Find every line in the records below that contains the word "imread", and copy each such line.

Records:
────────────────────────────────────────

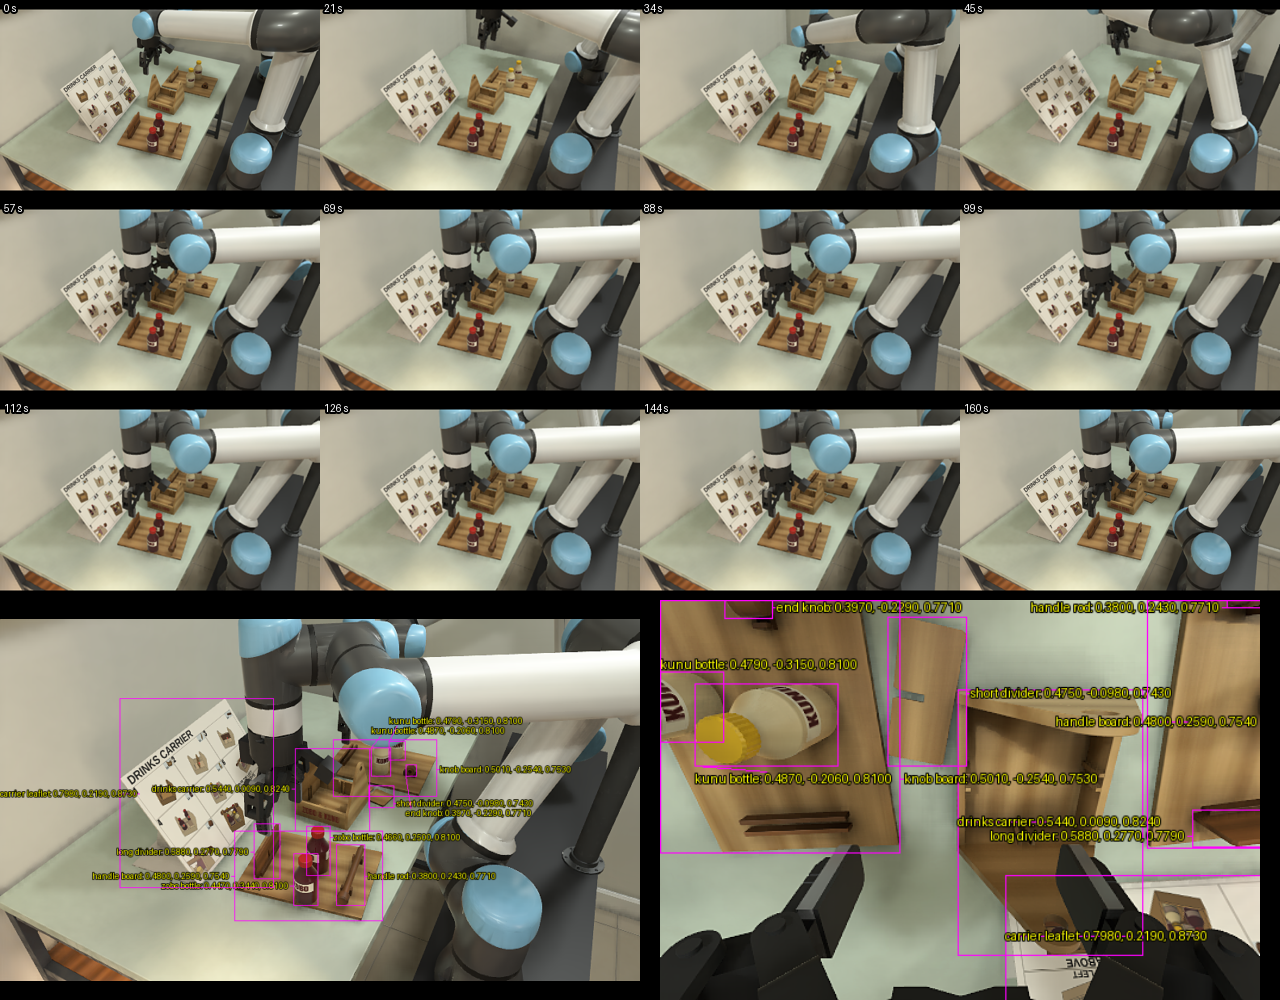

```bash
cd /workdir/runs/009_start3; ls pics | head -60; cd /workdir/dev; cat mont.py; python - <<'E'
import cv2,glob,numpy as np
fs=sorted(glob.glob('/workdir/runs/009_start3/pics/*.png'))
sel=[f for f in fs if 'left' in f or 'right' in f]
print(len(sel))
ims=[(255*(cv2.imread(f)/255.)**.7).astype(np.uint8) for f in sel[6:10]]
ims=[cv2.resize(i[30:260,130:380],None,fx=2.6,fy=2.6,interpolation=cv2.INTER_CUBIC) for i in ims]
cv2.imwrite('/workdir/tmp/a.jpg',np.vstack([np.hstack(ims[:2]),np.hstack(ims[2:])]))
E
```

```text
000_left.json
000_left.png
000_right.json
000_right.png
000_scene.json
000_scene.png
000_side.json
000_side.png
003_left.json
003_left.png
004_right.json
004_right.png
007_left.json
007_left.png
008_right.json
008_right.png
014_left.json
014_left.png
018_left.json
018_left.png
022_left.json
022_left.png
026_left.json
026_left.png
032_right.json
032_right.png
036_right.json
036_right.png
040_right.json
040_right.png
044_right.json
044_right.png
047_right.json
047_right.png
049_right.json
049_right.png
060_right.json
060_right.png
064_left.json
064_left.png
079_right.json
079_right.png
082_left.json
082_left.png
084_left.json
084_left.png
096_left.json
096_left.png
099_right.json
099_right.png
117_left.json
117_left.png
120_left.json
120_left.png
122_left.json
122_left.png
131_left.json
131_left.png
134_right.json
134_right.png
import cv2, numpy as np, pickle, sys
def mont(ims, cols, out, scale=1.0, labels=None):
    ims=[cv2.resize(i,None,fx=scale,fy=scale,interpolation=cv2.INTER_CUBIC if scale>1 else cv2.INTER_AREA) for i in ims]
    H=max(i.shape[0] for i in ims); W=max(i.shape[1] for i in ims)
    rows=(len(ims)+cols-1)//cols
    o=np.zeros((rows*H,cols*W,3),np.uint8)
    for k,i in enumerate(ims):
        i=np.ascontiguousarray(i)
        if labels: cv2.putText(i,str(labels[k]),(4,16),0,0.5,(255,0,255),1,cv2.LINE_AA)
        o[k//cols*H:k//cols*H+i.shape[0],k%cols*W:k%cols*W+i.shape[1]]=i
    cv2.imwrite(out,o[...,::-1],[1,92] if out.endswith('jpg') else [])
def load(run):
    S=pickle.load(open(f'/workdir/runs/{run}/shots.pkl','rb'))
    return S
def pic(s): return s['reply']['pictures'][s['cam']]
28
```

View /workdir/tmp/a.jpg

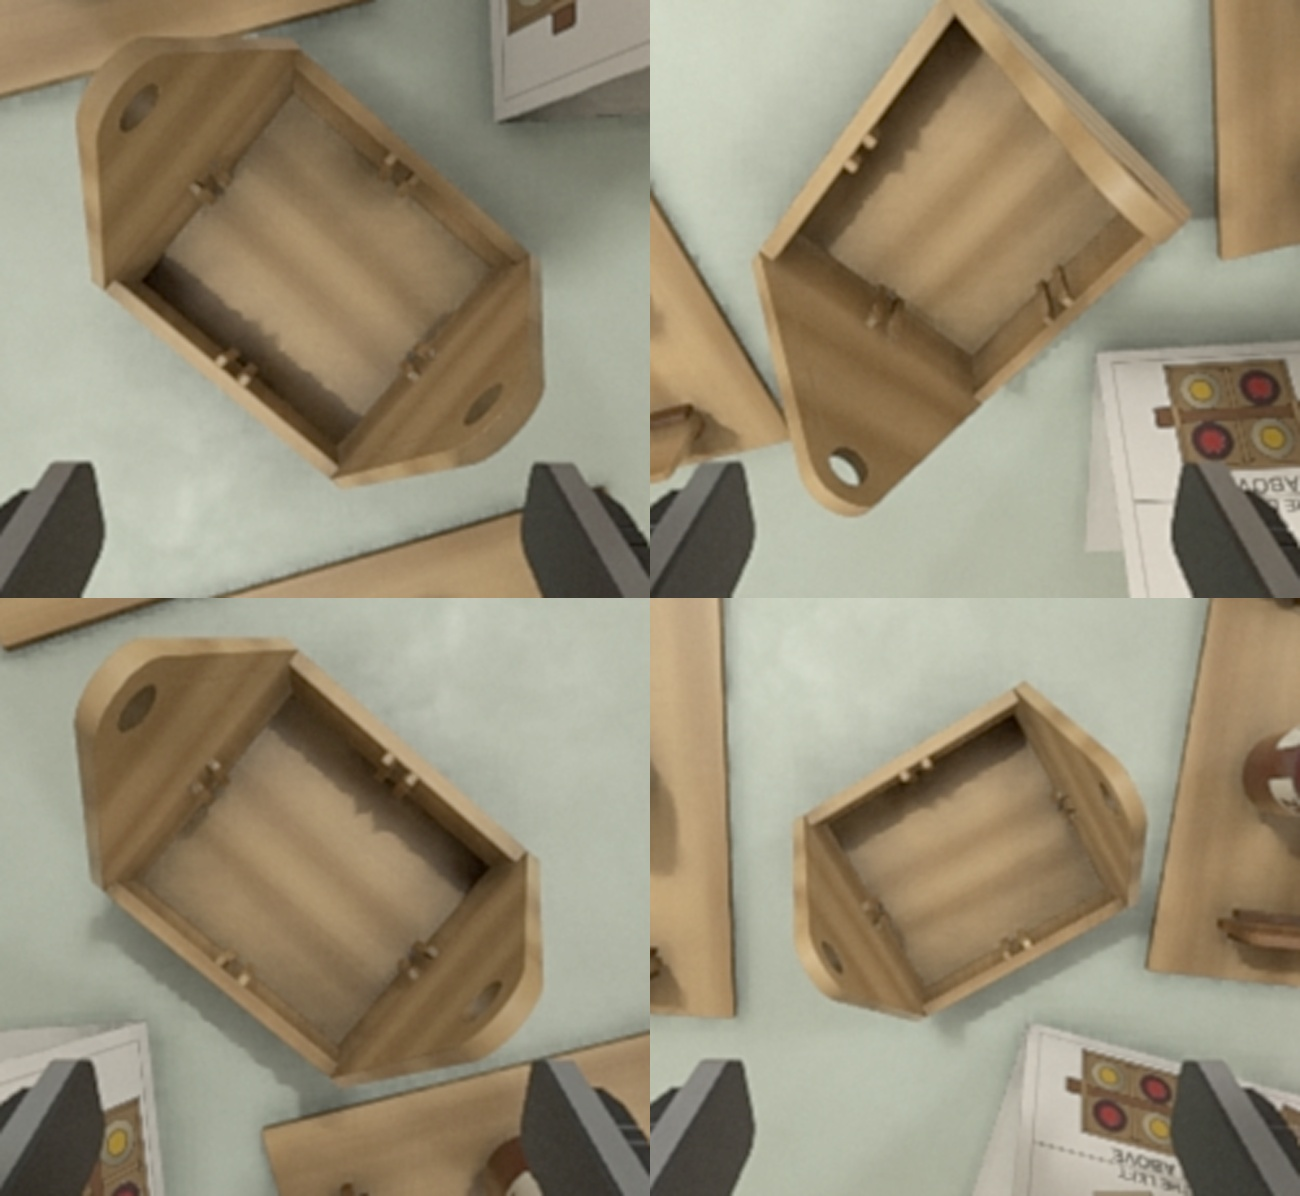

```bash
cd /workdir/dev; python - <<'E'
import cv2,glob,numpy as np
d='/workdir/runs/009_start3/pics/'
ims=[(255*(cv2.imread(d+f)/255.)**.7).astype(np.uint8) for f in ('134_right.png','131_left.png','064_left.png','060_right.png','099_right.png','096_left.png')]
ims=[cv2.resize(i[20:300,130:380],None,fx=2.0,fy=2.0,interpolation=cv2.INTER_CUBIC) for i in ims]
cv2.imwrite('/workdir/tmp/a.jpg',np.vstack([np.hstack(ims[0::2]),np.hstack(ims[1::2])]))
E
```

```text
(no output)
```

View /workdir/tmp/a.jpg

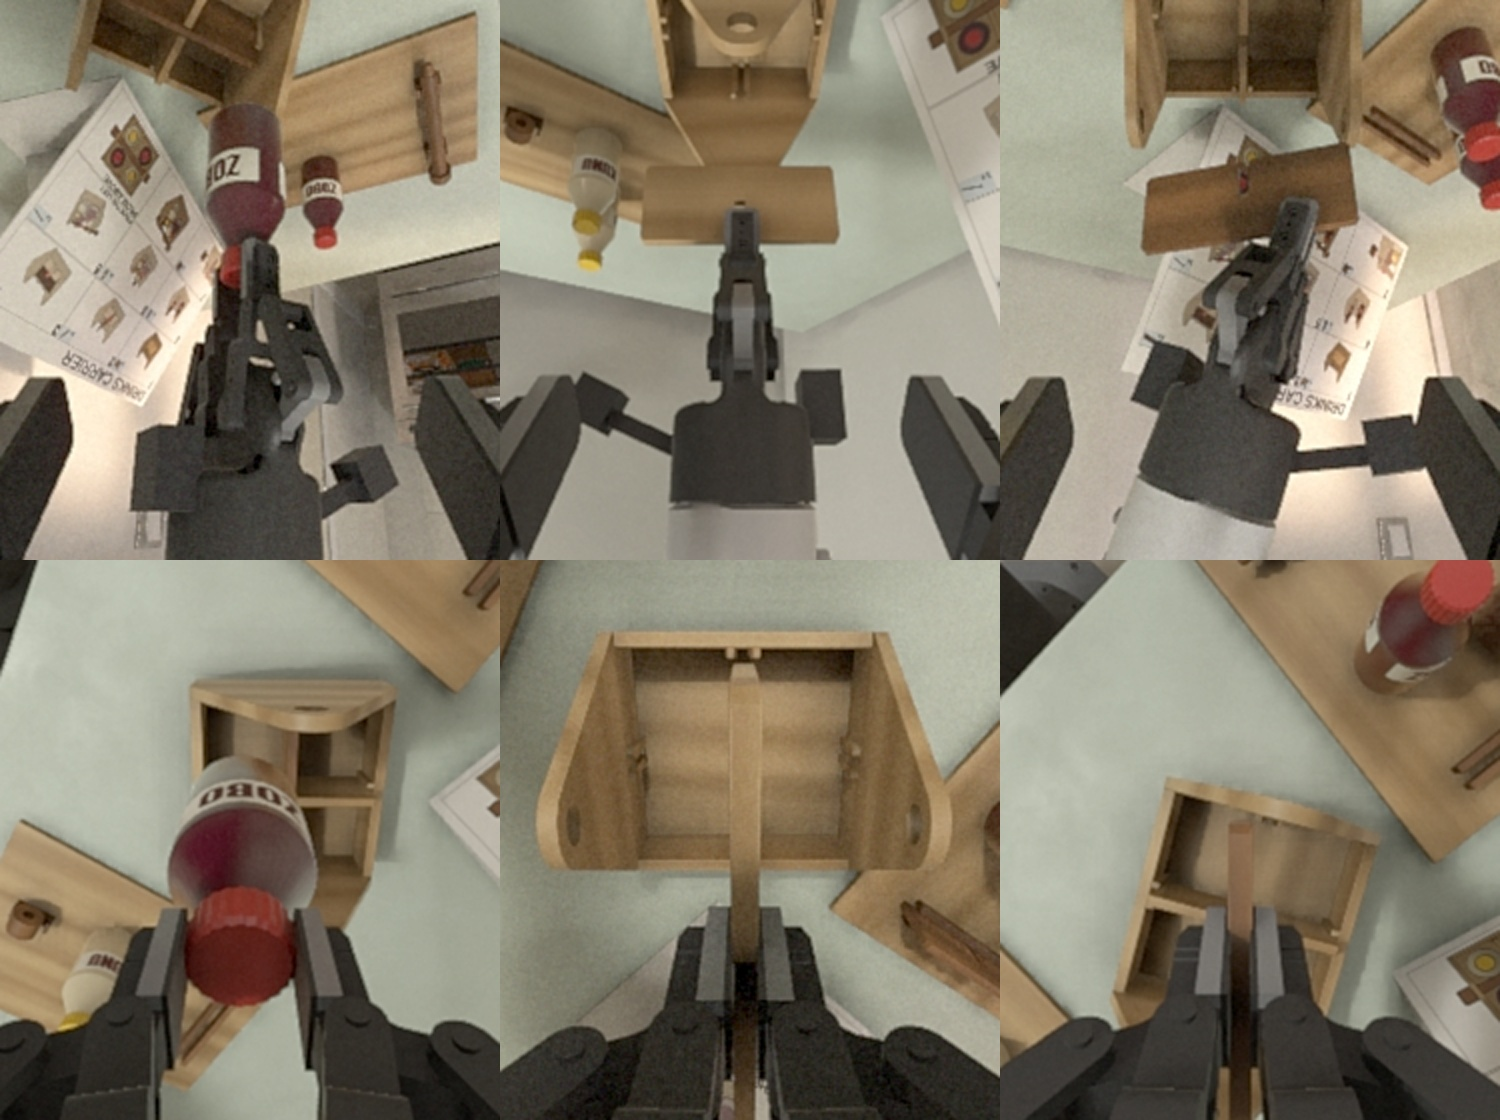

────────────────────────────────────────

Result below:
ims=[(255*(cv2.imread(f)/255.)**.7).astype(np.uint8) for f in sel[6:10]]
ims=[(255*(cv2.imread(d+f)/255.)**.7).astype(np.uint8) for f in ('134_right.png','131_left.png','064_left.png','060_right.png','099_right.png','096_left.png')]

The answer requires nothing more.